3. A glove as defined in claim 1, wherein the film has a hysteresis loss after being stretched to 250% elongation of less than about 80% and has a percent set of less than about 80%.

4. A glove as defined in claim 1, wherein the film has a hysteresis loss after being stretched to 250% elongation of less than about 50%.

5. A glove as defined in claim 1, wherein the film has a percent set after being stretched to 250% elongation of less than about 50%.

6. A glove as defined in claim 1, wherein the film comprises a friction-reducing additive such that an inside surface of the glove has a static coefficient of friction of less about 0.3.

7. A glove as defined in claim 1, wherein the first hand-shaped panel and the second hand-shaped panel have a modulus of from about 2 MPa to about 10 MPa.

8. A glove as defined in claim 1, wherein the first hand-shaped panel and the second hand-shaped panel comprise a single ply film that is not laminated to any other material layers.

9. A glove as defined in claim 1, wherein the first hand-shaped panel and the second hand-shaped panel are formed from a film made from the same elastomeric polymer.

10. A glove as defined in claim 1, wherein the first hand-shaped panel is welded to the second hand-shaped panel by thermally bonding the panels together.

11. A glove as defined in claim 1, wherein the first hand-shaped panel is welded to the second hand-shaped panel by ultrasonically bonding the panels together.

12. A glove as defined in claim 1, wherein the elastomeric polymer comprises a thermoplastic polyurethane elastomer.

13. A glove as defined in claim 1, wherein each hand-shaped panel has a tensile strength of at least about 60 MPa and has a modulus of from about 5 MPa to about 10 MPa.

14. A glove as defined in claim 1, wherein the first hand-shaped panel and the second hand-shaped panel are formed from cast films.

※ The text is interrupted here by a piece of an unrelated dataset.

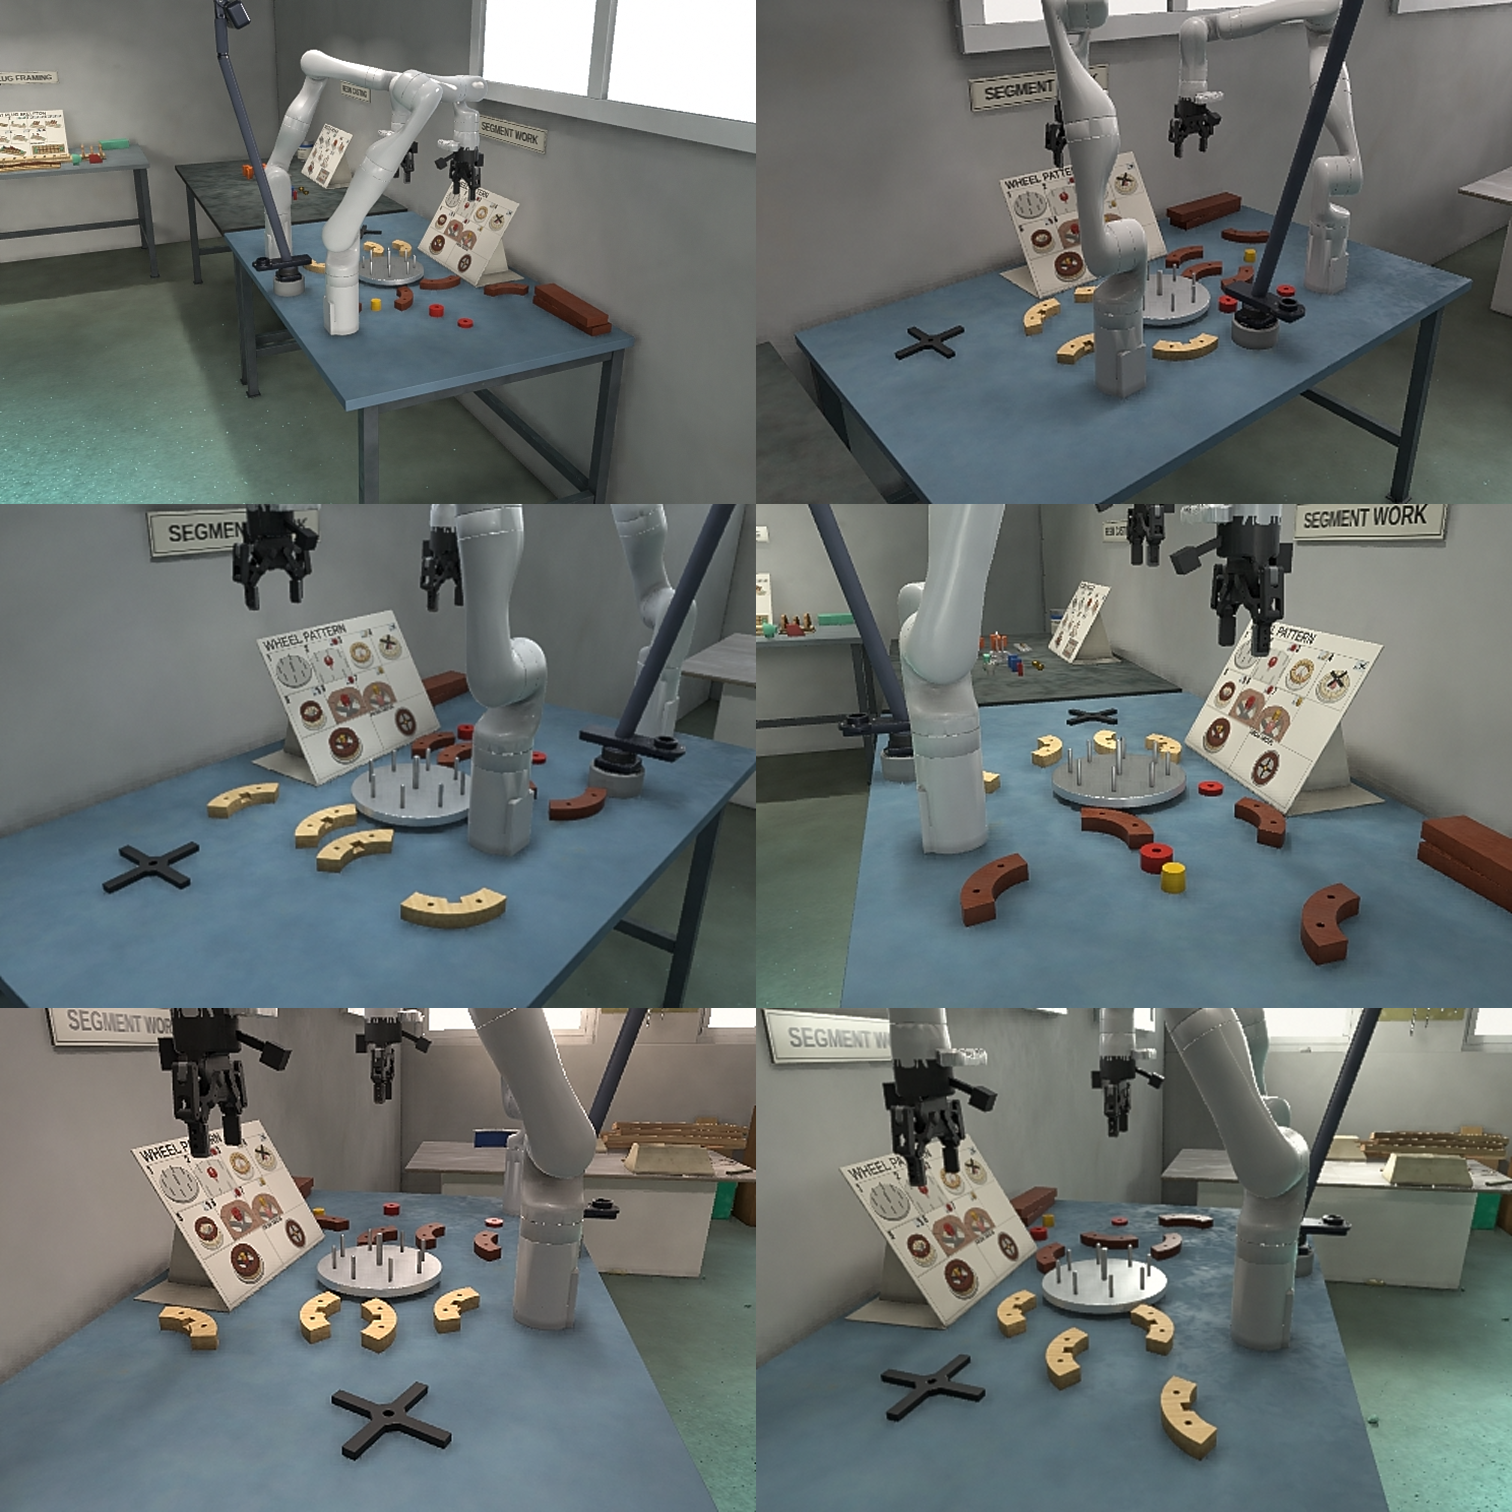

15. A glove as defined in claim 1, wherein the first hand-shaped panel and the second hand-shaped panel are formed from blown films.

16. A glove as defined in claim 1, wherein the first hand-shaped panel and the second hand-shaped panel do not contain a natural rubber latex, a nitrile polymer, a polychloroprene polymer or an isoprene polymer.

17. A glove as defined in claim 1, wherein the elastomeric polymer comprises a polyolefin plastomer or a styrenic block copolymer.

18. A glove as defined in claim 12, wherein the thermoplastic polyurethane elastomer is polyether-based.

19. A glove as defined in claim 12, wherein the thermoplastic polyurethane elastomer includes polymethylene-based soft blocks.

20. A glove as defined in claim 12, wherein the thermoplastic polyurethane elastomer is polyester-based.

21. A glove as defined in claim 1, wherein the elastomeric polymer comprises a polyolefin elastomer.

22. A glove as defined in claim 1, wherein the elastomeric polymer comprises an alpha olefin copolymer.

23. A glove as defined in claim 1, wherein the elastomeric polymer comprises a styrenic block copolymer.

24. A glove as defined in claim 1, wherein the elastomeric polymer comprises a styrene-ethylene butylene-styrene block copolymer.